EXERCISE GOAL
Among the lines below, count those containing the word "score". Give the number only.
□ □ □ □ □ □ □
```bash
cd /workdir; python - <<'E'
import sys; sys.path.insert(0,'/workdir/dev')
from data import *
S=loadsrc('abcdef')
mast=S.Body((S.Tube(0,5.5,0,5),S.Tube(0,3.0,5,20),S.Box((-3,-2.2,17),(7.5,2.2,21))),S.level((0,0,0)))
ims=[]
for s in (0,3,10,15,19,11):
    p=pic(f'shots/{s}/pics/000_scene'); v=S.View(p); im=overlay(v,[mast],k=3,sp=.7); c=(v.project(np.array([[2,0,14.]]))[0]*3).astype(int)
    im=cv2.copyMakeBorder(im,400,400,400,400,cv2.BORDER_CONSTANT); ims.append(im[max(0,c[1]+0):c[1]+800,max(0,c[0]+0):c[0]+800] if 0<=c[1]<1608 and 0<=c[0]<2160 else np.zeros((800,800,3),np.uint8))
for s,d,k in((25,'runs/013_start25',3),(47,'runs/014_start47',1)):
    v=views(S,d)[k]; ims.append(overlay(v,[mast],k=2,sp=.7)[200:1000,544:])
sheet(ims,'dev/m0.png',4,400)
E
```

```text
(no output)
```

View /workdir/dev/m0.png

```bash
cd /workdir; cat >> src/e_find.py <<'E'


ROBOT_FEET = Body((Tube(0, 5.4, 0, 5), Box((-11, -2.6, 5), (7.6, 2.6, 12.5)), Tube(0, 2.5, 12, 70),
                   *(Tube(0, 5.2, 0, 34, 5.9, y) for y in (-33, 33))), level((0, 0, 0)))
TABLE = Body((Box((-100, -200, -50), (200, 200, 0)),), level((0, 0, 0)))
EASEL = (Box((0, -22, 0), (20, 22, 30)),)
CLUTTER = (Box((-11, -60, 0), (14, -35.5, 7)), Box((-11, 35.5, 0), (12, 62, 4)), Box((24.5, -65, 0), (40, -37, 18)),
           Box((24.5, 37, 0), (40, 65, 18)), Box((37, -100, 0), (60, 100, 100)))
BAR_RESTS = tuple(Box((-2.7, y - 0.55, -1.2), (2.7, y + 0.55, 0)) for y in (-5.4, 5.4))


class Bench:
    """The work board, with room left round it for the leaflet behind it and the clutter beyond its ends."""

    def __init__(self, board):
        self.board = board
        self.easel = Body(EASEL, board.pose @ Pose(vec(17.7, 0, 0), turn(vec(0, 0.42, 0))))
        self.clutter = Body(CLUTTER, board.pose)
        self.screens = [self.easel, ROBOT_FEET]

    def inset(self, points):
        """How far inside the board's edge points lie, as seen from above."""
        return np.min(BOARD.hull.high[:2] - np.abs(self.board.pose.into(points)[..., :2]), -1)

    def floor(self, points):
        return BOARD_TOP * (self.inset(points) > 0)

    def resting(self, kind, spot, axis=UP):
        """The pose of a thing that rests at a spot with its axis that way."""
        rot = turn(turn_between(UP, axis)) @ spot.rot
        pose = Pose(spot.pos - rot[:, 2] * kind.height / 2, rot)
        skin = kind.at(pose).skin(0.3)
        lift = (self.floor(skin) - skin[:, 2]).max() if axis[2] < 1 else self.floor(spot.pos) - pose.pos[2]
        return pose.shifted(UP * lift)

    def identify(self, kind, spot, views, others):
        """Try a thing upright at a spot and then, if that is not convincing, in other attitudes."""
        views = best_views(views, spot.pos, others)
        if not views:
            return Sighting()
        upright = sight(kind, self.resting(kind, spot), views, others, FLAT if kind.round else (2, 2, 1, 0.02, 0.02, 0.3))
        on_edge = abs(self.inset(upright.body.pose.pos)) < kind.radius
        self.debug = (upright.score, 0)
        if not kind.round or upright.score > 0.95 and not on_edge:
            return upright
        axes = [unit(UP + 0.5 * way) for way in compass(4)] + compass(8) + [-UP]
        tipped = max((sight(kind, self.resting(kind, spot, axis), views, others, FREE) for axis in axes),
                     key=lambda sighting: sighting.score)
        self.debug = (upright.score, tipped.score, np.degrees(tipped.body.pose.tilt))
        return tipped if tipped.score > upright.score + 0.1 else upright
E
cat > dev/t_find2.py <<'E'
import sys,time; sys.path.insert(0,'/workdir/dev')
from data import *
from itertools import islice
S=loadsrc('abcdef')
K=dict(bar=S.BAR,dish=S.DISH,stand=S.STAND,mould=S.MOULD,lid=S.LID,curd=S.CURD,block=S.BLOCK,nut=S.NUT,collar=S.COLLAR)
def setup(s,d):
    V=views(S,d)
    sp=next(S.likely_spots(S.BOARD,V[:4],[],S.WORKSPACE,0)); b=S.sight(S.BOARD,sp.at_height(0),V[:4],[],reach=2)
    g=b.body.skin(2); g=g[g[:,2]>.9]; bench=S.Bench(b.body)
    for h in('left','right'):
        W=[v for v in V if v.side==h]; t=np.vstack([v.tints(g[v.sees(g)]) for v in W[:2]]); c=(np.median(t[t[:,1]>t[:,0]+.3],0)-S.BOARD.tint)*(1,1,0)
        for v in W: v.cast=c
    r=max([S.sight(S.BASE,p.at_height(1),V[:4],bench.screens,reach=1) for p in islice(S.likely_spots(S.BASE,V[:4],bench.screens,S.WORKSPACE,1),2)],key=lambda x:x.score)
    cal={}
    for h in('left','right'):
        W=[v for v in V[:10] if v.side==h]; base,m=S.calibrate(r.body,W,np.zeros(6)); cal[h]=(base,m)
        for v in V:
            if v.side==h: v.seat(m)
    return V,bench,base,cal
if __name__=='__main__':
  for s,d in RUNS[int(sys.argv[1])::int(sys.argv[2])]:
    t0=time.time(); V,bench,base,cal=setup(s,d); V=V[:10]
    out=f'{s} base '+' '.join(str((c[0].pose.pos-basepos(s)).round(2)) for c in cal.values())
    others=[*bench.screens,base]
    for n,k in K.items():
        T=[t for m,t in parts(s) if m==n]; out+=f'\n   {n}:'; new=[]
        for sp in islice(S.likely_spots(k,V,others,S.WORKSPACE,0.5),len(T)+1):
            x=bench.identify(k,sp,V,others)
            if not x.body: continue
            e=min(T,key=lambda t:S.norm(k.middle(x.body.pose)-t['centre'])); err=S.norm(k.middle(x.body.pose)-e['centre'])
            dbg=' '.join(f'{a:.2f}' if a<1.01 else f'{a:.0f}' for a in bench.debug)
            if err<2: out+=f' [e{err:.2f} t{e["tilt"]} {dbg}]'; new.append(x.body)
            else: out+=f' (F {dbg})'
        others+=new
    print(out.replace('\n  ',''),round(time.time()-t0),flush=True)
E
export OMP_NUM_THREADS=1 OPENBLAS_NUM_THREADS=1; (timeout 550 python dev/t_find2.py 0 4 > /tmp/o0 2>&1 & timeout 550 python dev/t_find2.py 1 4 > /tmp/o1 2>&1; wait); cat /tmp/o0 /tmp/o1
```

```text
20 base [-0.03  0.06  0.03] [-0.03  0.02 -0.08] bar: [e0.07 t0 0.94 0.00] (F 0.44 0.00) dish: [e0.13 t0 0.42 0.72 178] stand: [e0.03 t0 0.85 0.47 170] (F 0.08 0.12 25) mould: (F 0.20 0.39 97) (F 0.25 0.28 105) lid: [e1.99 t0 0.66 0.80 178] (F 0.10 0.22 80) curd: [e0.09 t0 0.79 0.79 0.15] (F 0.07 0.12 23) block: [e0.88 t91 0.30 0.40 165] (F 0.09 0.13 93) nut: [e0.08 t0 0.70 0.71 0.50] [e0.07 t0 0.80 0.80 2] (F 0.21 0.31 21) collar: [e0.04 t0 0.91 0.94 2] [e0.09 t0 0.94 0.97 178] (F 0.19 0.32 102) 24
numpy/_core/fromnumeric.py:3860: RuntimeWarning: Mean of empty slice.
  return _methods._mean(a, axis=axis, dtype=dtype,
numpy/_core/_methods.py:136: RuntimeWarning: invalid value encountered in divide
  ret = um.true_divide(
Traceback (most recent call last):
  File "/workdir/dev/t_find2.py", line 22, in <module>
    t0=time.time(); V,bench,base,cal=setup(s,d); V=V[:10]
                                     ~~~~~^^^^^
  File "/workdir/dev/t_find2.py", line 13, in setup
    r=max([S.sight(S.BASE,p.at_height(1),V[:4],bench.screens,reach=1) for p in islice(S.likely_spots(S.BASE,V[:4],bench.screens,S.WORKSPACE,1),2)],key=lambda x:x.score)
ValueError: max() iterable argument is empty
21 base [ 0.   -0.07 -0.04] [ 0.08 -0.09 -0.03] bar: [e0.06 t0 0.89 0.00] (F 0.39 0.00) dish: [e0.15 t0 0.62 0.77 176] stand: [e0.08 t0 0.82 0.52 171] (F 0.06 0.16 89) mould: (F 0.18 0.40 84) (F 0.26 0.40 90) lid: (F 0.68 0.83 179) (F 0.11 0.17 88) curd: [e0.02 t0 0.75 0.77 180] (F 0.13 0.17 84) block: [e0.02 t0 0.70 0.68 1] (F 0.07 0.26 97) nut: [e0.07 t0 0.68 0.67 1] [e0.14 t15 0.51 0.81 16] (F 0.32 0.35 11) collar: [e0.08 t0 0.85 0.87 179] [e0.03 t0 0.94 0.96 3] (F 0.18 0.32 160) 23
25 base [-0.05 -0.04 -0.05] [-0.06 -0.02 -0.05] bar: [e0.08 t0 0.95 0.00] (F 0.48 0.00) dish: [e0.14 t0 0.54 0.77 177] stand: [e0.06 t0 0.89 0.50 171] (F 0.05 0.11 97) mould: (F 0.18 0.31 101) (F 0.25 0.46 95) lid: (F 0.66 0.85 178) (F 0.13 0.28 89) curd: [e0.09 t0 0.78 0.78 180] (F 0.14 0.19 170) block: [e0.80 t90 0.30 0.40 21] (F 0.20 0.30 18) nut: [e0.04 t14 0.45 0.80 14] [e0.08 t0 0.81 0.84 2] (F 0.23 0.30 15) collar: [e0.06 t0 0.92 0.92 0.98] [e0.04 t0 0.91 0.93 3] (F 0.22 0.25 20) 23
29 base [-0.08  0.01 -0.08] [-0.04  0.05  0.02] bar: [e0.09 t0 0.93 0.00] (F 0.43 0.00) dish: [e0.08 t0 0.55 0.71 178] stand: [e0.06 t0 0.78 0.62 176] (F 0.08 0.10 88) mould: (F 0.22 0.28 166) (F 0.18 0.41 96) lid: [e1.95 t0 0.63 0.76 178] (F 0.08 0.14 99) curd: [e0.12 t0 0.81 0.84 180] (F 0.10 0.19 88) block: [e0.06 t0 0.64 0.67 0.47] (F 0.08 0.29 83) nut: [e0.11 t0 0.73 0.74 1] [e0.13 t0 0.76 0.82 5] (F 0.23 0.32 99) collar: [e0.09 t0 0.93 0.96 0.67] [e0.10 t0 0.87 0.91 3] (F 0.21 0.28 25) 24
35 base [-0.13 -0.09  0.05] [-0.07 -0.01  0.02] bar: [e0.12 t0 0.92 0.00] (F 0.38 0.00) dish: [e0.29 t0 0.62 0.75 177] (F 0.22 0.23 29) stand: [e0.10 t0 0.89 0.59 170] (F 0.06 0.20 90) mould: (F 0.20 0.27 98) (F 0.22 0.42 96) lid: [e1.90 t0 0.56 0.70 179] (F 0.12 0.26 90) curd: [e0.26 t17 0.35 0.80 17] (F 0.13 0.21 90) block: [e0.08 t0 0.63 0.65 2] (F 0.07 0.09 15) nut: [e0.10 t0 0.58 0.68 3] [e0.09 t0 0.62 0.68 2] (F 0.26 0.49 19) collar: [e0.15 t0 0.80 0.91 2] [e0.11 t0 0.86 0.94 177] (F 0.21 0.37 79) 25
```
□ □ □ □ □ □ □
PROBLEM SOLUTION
7